Simply making uncontested use of the land is not enough.

I guess it is something that can happen quite easily in rural settings with very old property lines. Farmer 1 and 2 agree to some deal and a while later farmer 3 turns up and says "hey that's my land".

bapak•6mo ago
Area doesn't just disappear. I suppose that depending on what's on the land, your area might have a few more potatoes from your northern neighbors and fewer carrots you generously gifted to your southern neighbors.

You could alternatively just deal with your new jagged plot.

Worst case scenario, you're now the owner of the new Turkish Canyon.

georgeburdell•6mo ago
I don’t think there’s a universally accepted solution but in California it would be up to the state to figure it out.

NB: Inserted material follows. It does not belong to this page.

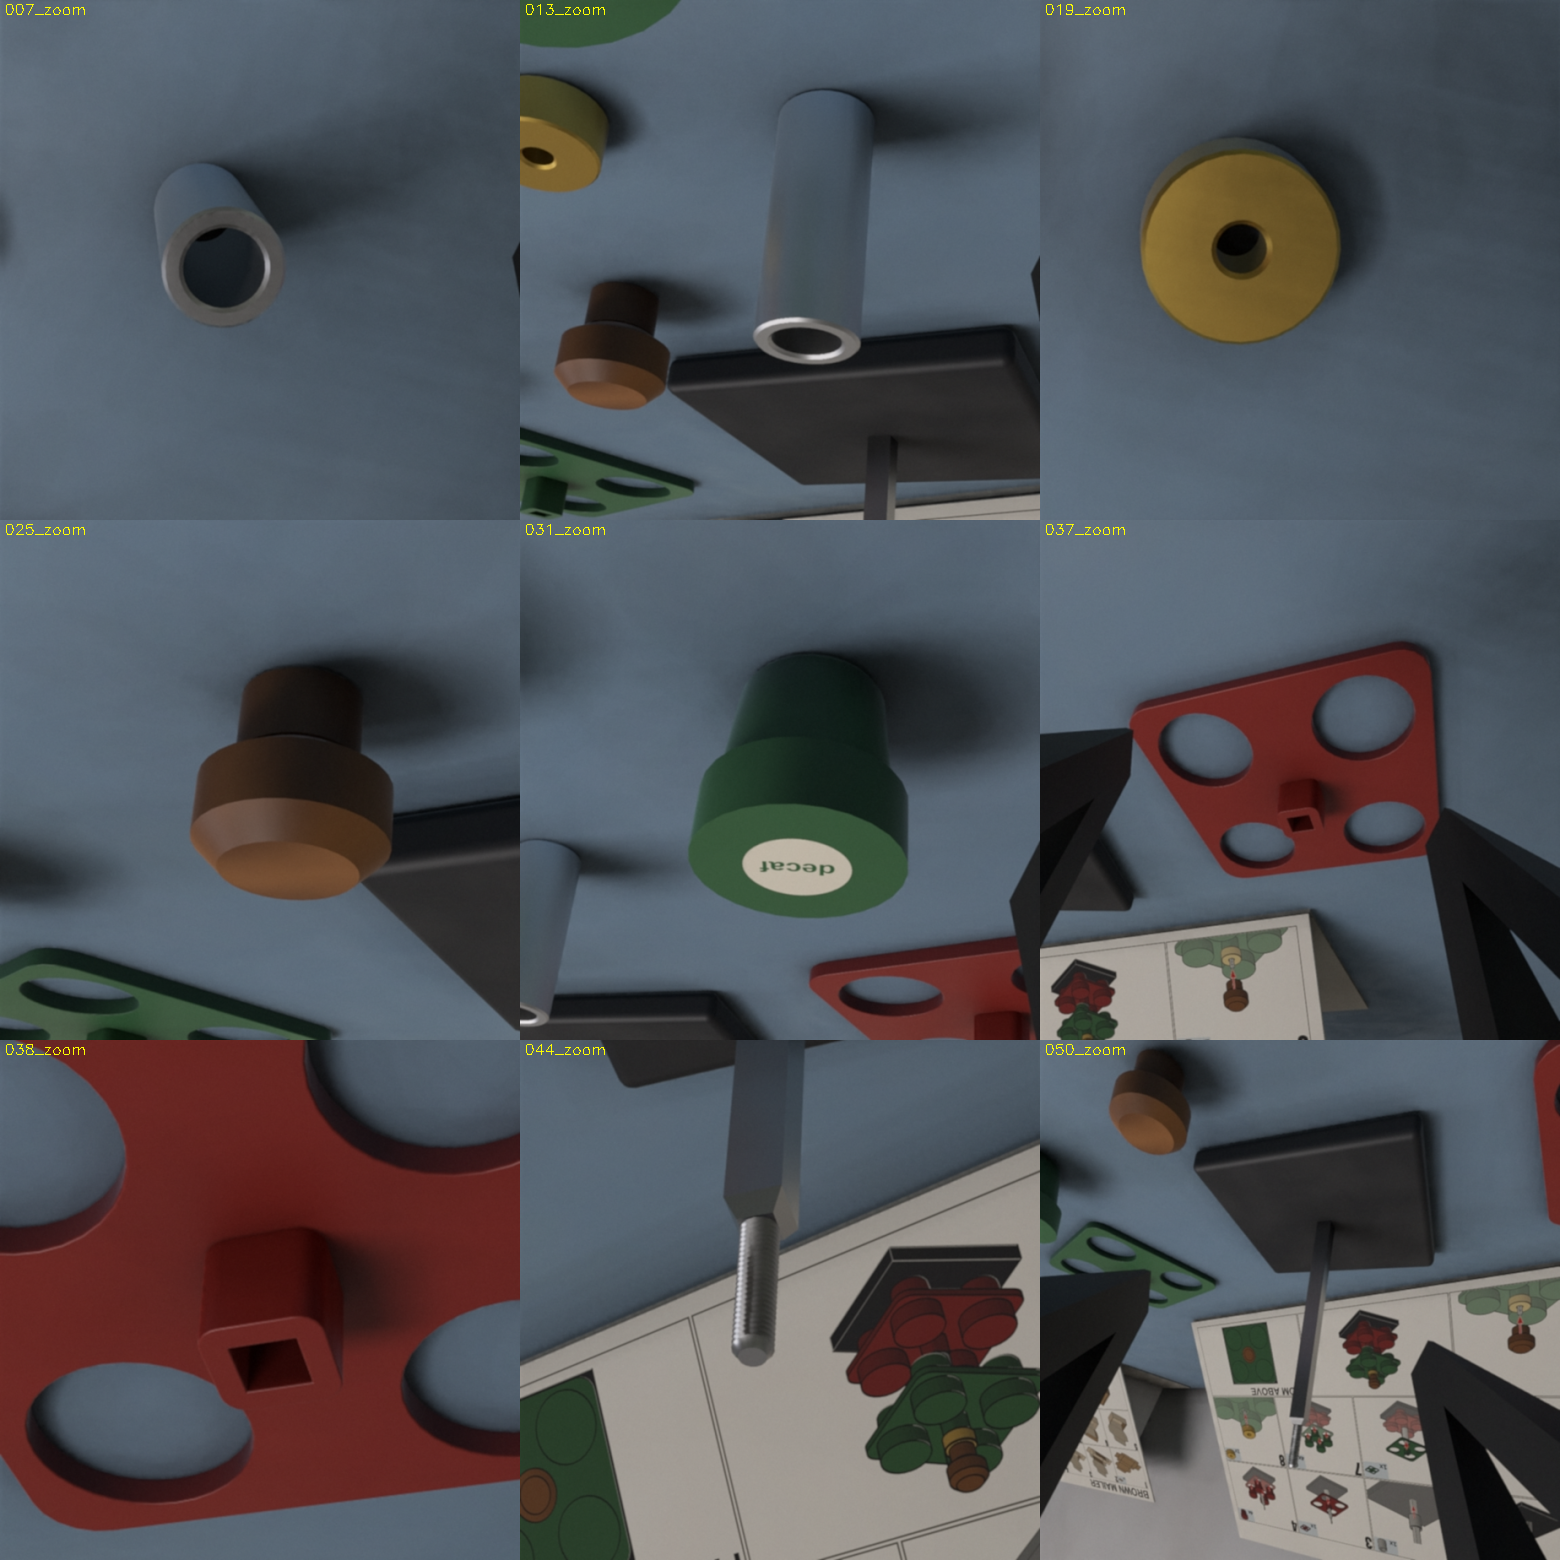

It would be a great time to be a Real Estate lawyer after a quake there.
stockresearcher•6mo ago
California has the Cullen Earthquake Act.

Essentially one affected party comes up with a proposed solution, files paperwork with the court, and then all the rest of the affected parties get together (under court supervision) to make whatever changes are necessary until the solution is fair. If the court agrees that it is a fair solution, it becomes final.

https://law.justia.com/codes/california/code-ccp/part-2/titl...

dehrmann•6mo ago
> Area doesn't just disappear

Land area does in a subduction zone.

uolmir•6mo ago
Although that land would have already been under water.
dehrmann•6mo ago
There are subduction zones outside oceanic plates:

https://en.wikipedia.org/wiki/Subduction#/media/File:Global_...

rajnathani•6mo ago
I was thinking more about in terms of GPS co-ordinates of Google Maps, etc.
dzdt•6mo ago
Previous discussion: https://news.ycombinator.com/item?id=43959274
duxup•6mo ago
https://youtu.be/dbEYe65eDdw?feature=shared
dang•6mo ago
Added to the top text. Thanks!
jagaerglad•6mo ago
in a sense it's mind blowing that we had images of stars being born, black holes, cells dividing etc before earthquake faults in motion. Like how the process of how they happen have only been inferred until now
schoen•6mo ago
This reminds me of the idea that we know more about some aspects of space than about the ocean. At least, more people have been to the moon than to the deepest point of the ocean!
KennyBlanken•6mo ago
The entire camera clearly dips and then rises during the fault slide. It's not the fault moving in a curved path, it's the camera dipping and rising. You can clearly see that just by placing your finger or mouse cursor on any feature in the video.
apeters•6mo ago
Makes me wonder how much energy the movement "released". Crazy.